It was Atlanta's reputation for a high quality of life that took
the hit. Their massive road building effort didn't solve traffic
problems, but brought them longest commutes in America and increasing
air pollution violations. Atlanta business and civic leaders got the
wake-up call, and this year established a new regional authority to
better manage their growth, transportation, and air pollution. This is
a Clean Air Act conformity success story in the making, helped by the
March 2 ruling. Federal, Georgia, and Atlanta area officials last month
signed an agreement prohibiting funds for grandfathered road projects
until the region has a new transportation plan that conforms with Clean
Air Act requirements. Regional authorities hope to adopt such a plan in
March 2000. Construction continues on several hundred million dollars
of roads approved prior to the ruling.
The court ruling is bringing Atlanta area residents better
transportation choices and cleaner air. Since March, several hundred
million dollars have been redirected from highways at the edge of the
region into projects that address pollution and transportation
problems, including buying clean buses, building park-and-ride centers,
HOV lanes, smart traffic signal and traveler information systems,
reconstructed bridges and intersections, and highway safety projects.

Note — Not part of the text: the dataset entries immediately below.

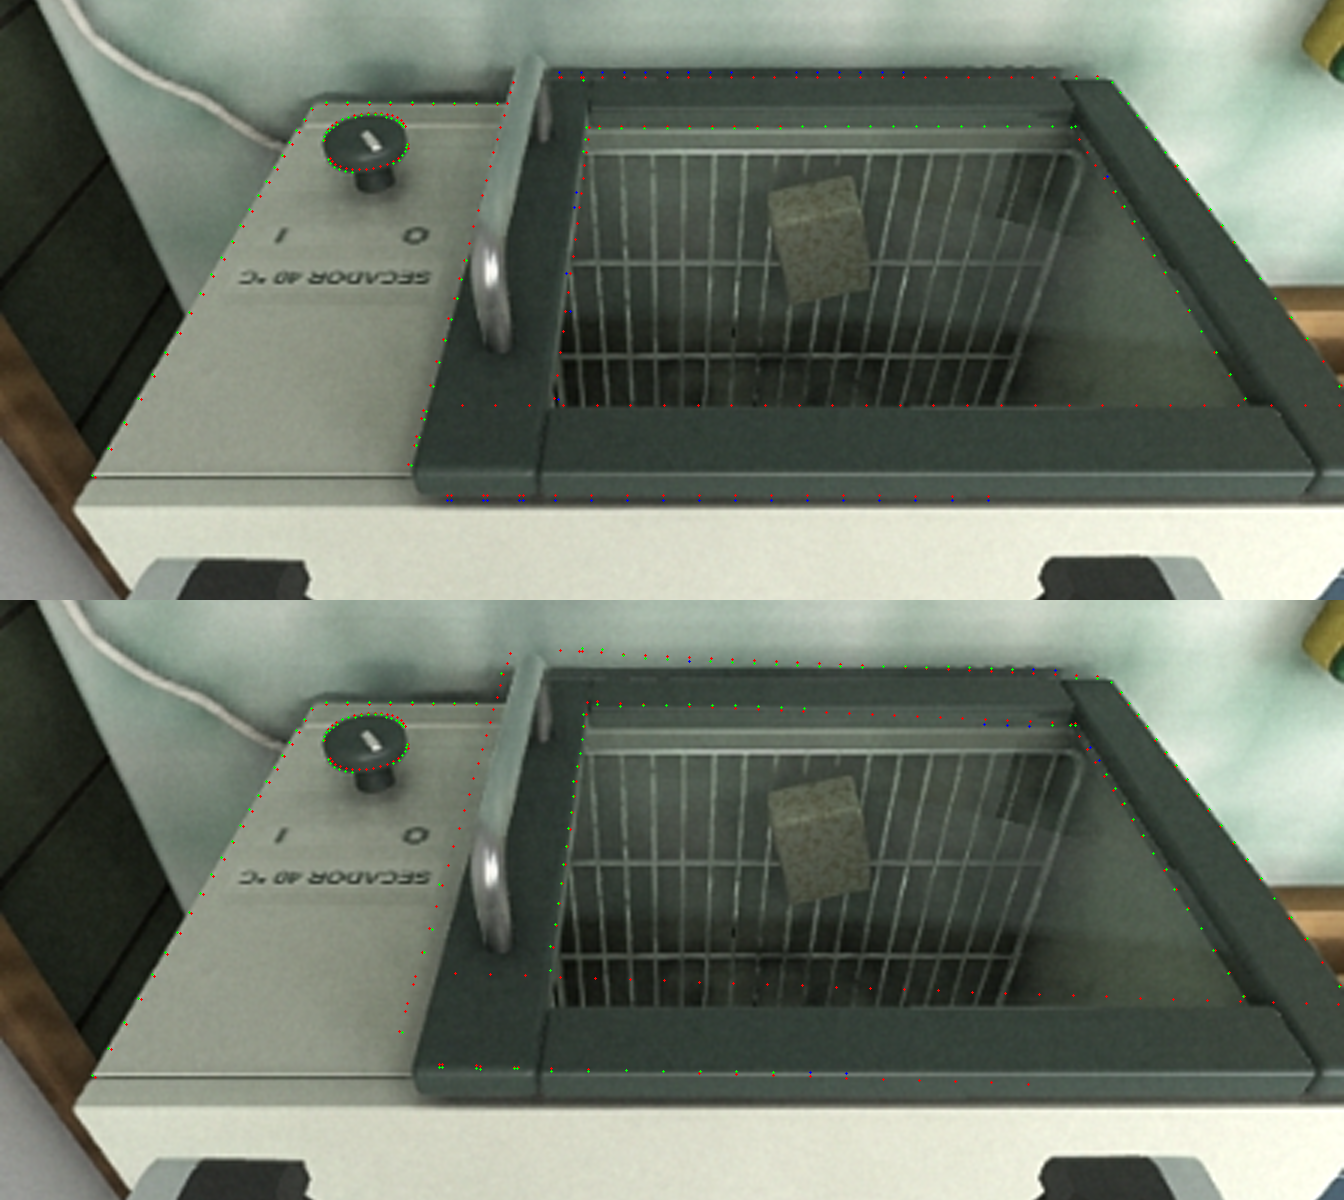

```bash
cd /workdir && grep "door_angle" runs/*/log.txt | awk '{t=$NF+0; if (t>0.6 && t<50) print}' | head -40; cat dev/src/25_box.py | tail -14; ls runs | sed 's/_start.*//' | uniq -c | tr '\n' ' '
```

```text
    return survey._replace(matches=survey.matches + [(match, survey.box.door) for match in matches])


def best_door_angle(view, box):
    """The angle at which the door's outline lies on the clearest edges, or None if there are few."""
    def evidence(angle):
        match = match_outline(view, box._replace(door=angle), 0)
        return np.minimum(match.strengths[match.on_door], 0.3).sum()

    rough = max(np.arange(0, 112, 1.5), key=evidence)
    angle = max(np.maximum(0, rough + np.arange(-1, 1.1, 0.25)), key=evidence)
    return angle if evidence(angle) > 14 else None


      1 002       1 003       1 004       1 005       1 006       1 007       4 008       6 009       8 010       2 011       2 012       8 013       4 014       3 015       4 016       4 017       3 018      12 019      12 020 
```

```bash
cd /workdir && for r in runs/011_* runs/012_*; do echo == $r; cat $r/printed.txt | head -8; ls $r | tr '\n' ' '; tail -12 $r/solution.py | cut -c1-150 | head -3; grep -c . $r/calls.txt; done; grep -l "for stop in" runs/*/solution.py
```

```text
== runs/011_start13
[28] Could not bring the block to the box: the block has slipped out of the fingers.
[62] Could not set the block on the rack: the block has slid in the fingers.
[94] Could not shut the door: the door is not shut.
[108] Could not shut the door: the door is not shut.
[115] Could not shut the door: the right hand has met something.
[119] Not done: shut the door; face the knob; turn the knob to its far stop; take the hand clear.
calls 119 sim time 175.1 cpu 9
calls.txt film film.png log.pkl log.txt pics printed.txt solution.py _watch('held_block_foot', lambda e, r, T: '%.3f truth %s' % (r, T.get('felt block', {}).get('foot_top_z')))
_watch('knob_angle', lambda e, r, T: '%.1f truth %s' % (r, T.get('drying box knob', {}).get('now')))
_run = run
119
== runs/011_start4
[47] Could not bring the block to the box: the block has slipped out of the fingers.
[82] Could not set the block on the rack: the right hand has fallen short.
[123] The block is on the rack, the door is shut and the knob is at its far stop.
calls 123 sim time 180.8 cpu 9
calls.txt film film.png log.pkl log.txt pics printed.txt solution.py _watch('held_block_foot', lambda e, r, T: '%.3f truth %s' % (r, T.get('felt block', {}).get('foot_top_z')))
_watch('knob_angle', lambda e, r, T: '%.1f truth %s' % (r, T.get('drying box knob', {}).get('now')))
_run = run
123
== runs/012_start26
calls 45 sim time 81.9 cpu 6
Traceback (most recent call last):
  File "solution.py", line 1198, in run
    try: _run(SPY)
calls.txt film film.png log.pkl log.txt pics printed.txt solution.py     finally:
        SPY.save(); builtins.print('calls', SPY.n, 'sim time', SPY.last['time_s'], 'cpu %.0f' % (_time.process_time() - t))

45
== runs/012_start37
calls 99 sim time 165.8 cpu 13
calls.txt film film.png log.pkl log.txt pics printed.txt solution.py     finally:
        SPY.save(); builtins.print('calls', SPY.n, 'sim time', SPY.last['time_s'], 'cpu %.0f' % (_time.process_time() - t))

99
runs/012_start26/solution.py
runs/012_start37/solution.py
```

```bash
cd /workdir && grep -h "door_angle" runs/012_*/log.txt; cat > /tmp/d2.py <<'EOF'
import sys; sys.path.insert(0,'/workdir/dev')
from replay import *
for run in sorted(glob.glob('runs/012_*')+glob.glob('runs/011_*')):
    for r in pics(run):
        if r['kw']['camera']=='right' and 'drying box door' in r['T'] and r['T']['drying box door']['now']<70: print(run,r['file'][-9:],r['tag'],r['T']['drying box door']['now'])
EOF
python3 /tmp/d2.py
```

US DOT and EPA have issued workable legal guidance implementing the
ruling. Nationally, the list of regions and projects affected by the
ruling indicates a changing and shrinking list of metro areas that face
generally short-term issues requiring problem-solving to resolve
conflict between the transportation and air quality plans. DOT and EPA
are trying to head off future problems before they occur. Thanks to the
ruling, the costs of pollution cleanup-from traffic growth won't be
automatically thrown onto utilities, small businesses, and others by
locking in pollution-increasing commitments to road projects years in
advance of when funding is available, as happened in Atlanta. By
reopening the same failed loophole that allowed Atlanta to get into its
mess, Senate bill 1053 would encourage repetition of Atlanta's
mistakes, delaying and making more costly the attainment of healthful
air quality across America.
Proponents of Senate bill 1053 say the March 2 ruling would shut
down highway construction in much of America, stunt economic
development, increase air pollution, and endanger the traveling public.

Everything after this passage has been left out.